The regular waves (Cases 5 and 6) lead to the coastline erosion and the profile has been called the sand bar in Figs 6b and c. The sediment is transported offshore from the breaking point location, the upper shoreface, and the overall beach slope is reduced. This kind of change can be observed in nature in the case of storm events during which the upper part of the beach is eroded and the profile switches to form a sand bar (Günaydın and Kabdaşlı, 2003b; Grasso et al., 2009). As the experiment proceeding, the berm moves to onshore but the bar moves to offshore. The breaking point of wave moves seaward as the bar evolved, and was usually about 0.4 m offshore of the bar crest. In these two conditions, the sandy beach profiles are bar-trough state, and the coastlines are erosion. The state of beach profile under the regular wave action may appear in different wave types, and affected by the wave height and period.

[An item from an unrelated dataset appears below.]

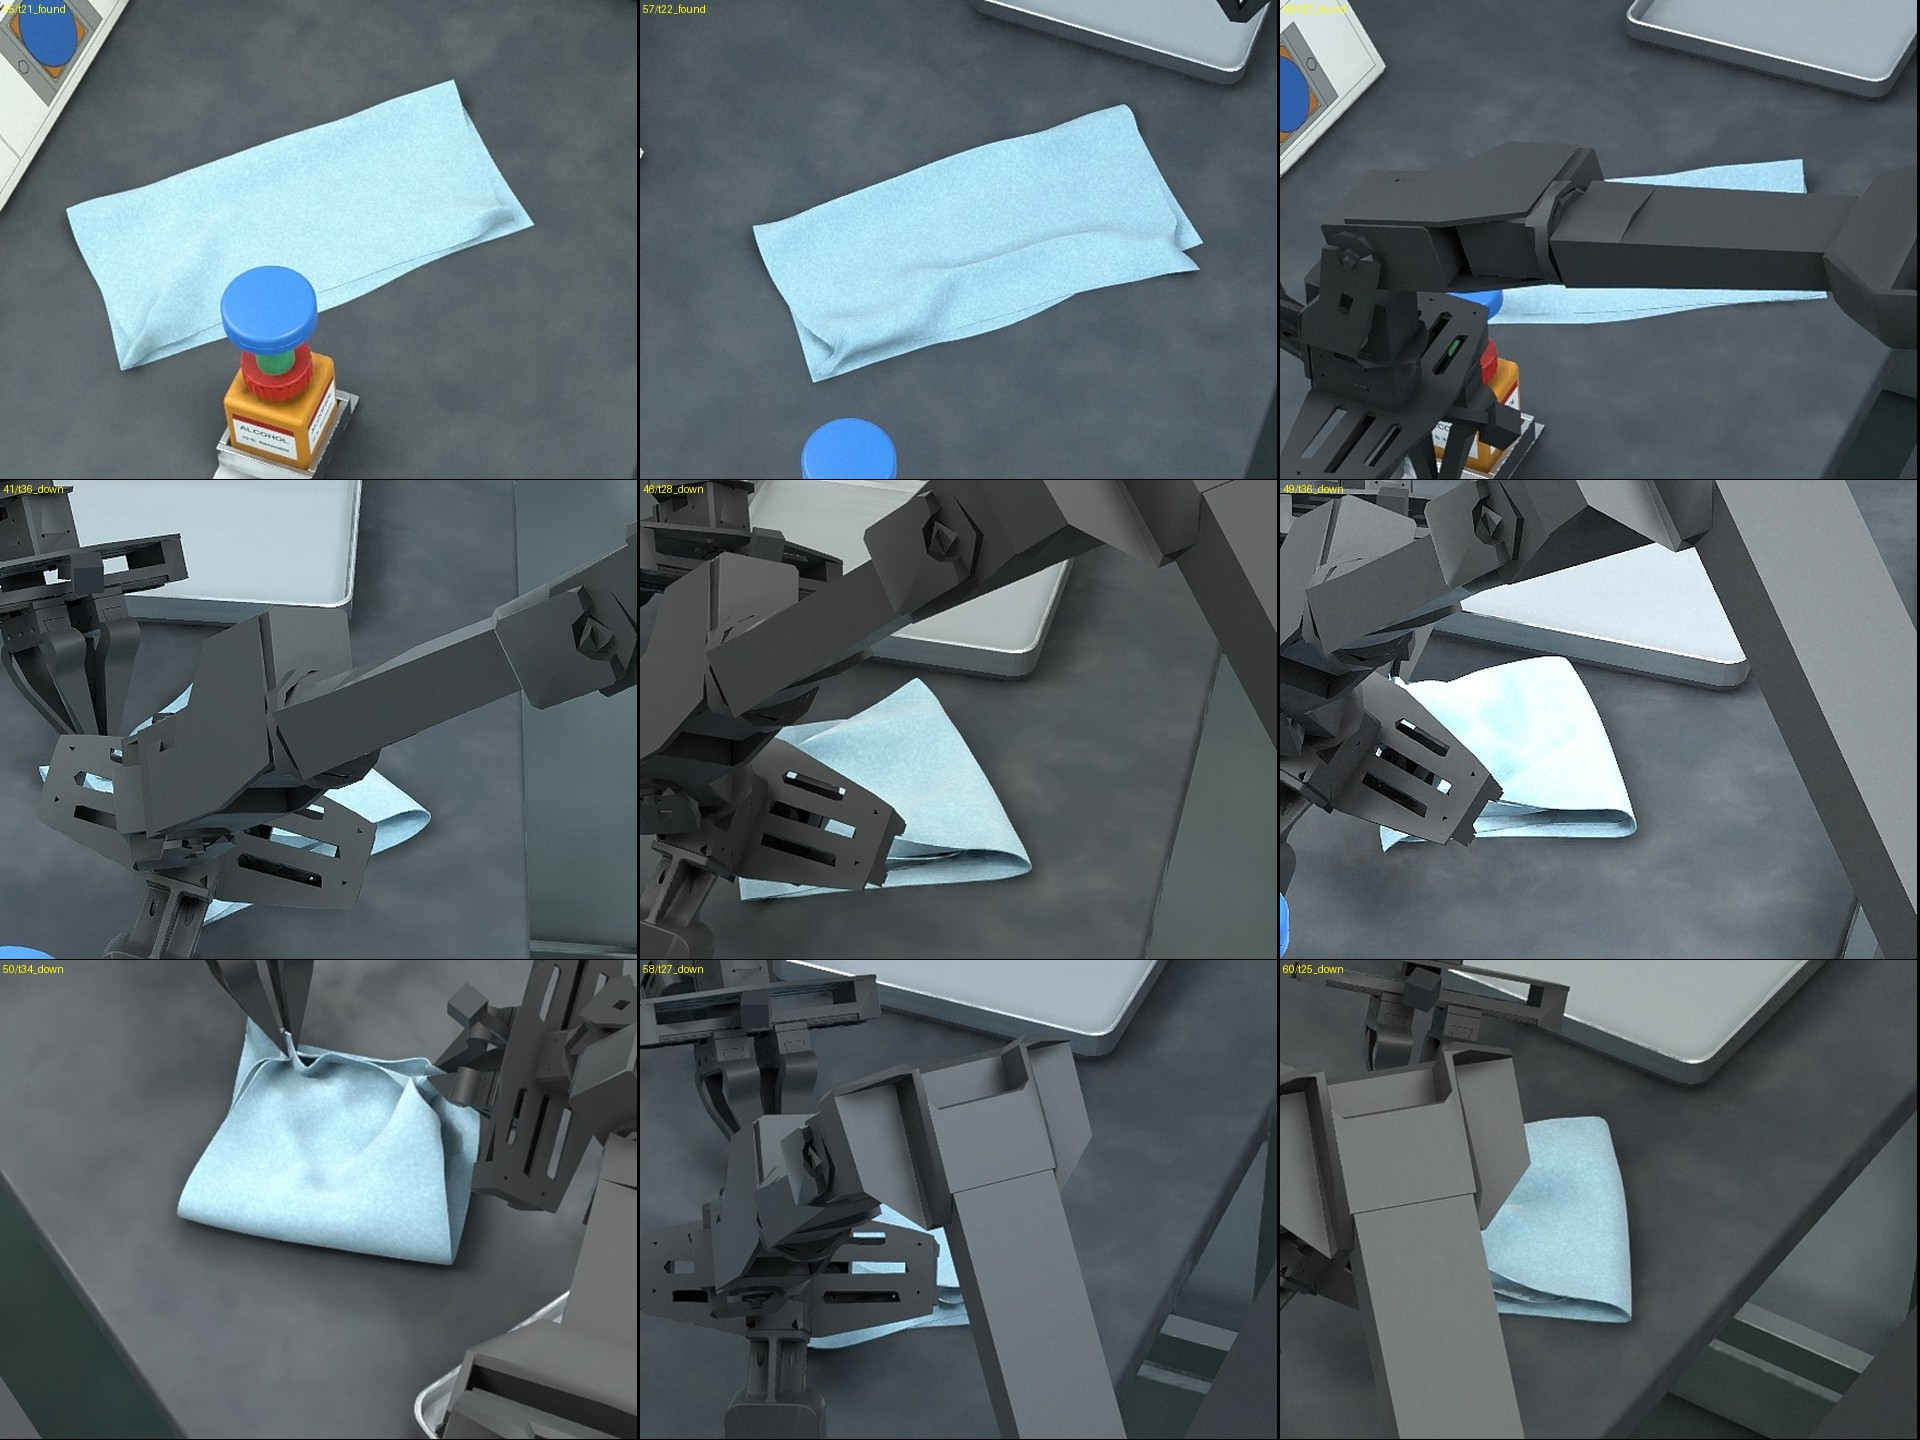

But as shown in Figs 6d-f, the sandy beach profile under the cnoidal waves action present the berm state. As it evolves, the sediment is transported onshore to the berm, and the slope of sandy beach becomes steeper and the trough is generated around the breaking point. Figures 6e and f show that some sand ripples are development in the offshore zone on sandy beach under the cnoidal wave action in these two sets of experiments. And this phenomenon is somewhat alike to the results of the regular wave (Fig. 6c), but the sand ripples are not significantly generated in those cases of a smaller wave height (Fig. 6d). From the three experimental results, that the sandy beach profile under the cnoidal wave action was obvious change in the first stage can be seen, and changes gradually decrease with the continuous action. This is typical of beach profile reconstruction by fair weather waves following erosion by a strong storm, and its coastline is deposition (Certain and Barusseau, 2005; Grasso et al., 2009).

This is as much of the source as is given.